Al cabo de un tiempo se presentó el adjunto del comisario de Eide a recoger las dos pistolas.

*

El 14 de junio me trasladaron desde mi casa al hospital de Grimstad —a mi mujer habían venido a buscarla un par de días antes para llevarla a la cárcel de mujeres de Arendal—. Así pues, ya no se me permitía seguir teniendo el control de mi finca. Fue muy poco oportuno, ya que solo contaba con un chico joven, temporal, para administrarlo todo. Pero no se pudo hacer nada para impedirlo.

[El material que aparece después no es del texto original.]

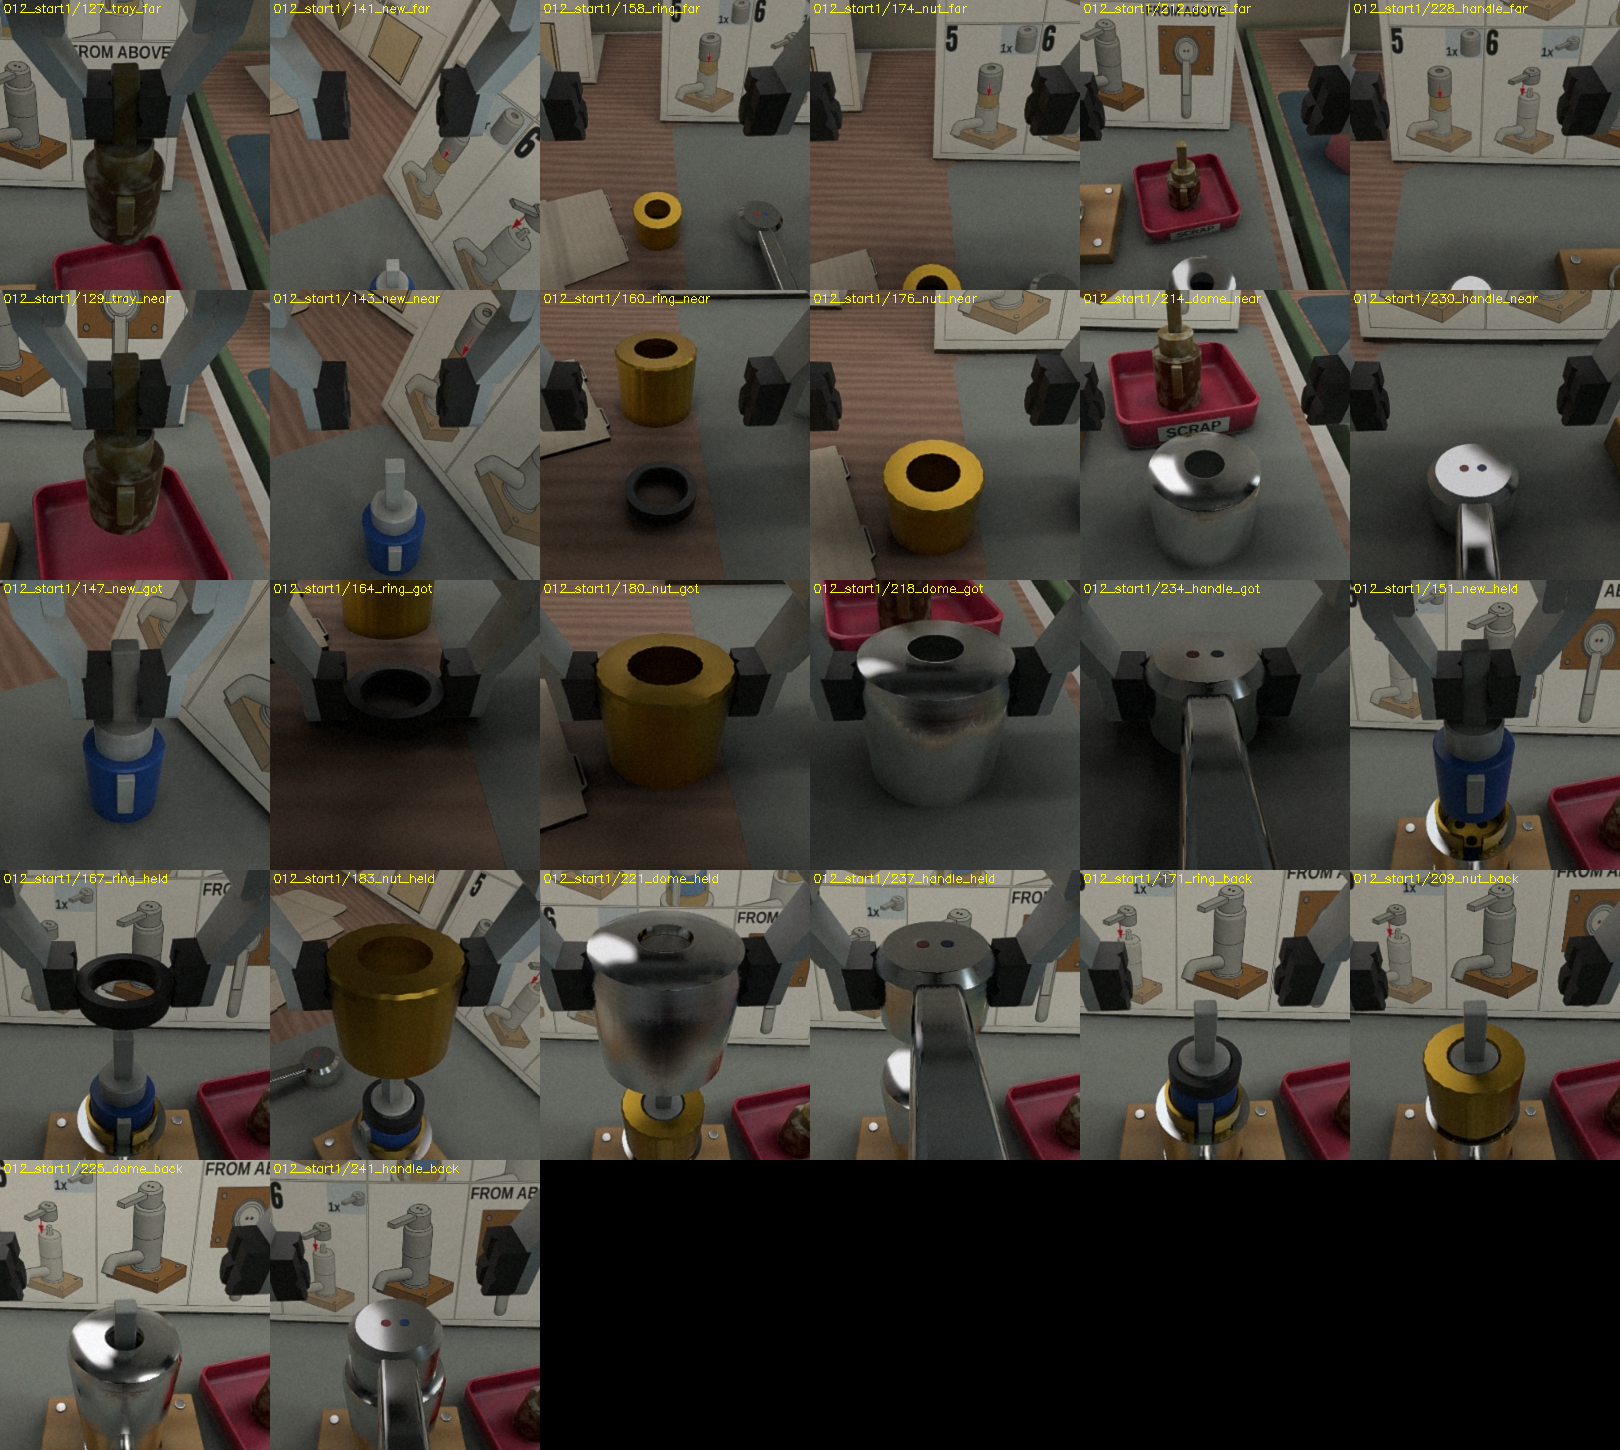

En el hospital, una joven enfermera me preguntó si quería acostarme enseguida, pues había leído en el periódico Aftenposten que «había sufrido un colapso y necesitaba cuidados». ¡Bendita sea usted, joven, dije, jamás ha llegado alguien más sano que yo a este hospital, lo único que me pasa es que estoy sordo! Puede que ella lo interpretara como una fanfarronería, y no quiso hablar conmigo. Así era, no quería hablar conmigo, y ese silencio adoptaron todas las enfermeras durante mi estancia en el hospital. La única excepción era la enfermera jefe, la hermana Marie.

*

Doy vueltas por el recinto del hospital. Un viejo edificio en un cerro y otro más nuevo abajo —que realmente es el hospital—. Yo me alojo en el cerro y estoy solo, en el primer piso viven tres enfermeras. Por lo demás, no hay nadie más en la casa.

Mientras camino voy observando. Por aquí se ven muchos robles grandes, pero también bastantes que fueron talados hace tiempo, y en los tocones ya solo crece una maleza que no llega a nada. Al oeste se ven muchas pequeñas granjas.

El policía que me trajo aquí me dijo que no debía moverme «fuera de esta salita». Supuse que eso tampoco debía entenderse literalmente, pero quería ser un arrestado a prueba obediente y no me atreví a alejarme ni siquiera dos pasos. Por cierto, resulta curioso pensar que yo, que jamás había tenido nada que ver con la policía en ningún país, a pesar de lo mucho que había vagado por el mundo, y que había puesto el pie en cuatro de los cinco continentes, ahora, de muy mayor, estuviera arrestado. Bueno, si había de suceder, tenía que suceder ya, antes de que muriera.

*

Me paso los días holgazaneando. Las tres jóvenes enfermeras —en realidad alumnas— se turnan para subir la cuesta, traerme la comida, dar media vuelta y desaparecer. ¡Muchas gracias!, grito tras ellas. Esto resulta un poco solitario, pero estoy acostumbrado a la soledad, tampoco en casa me hablan, porque estoy sordo y pesado. Cuando acabo de comer, saco la bandeja con los platos vacíos al pasillo, donde ellas la recogen.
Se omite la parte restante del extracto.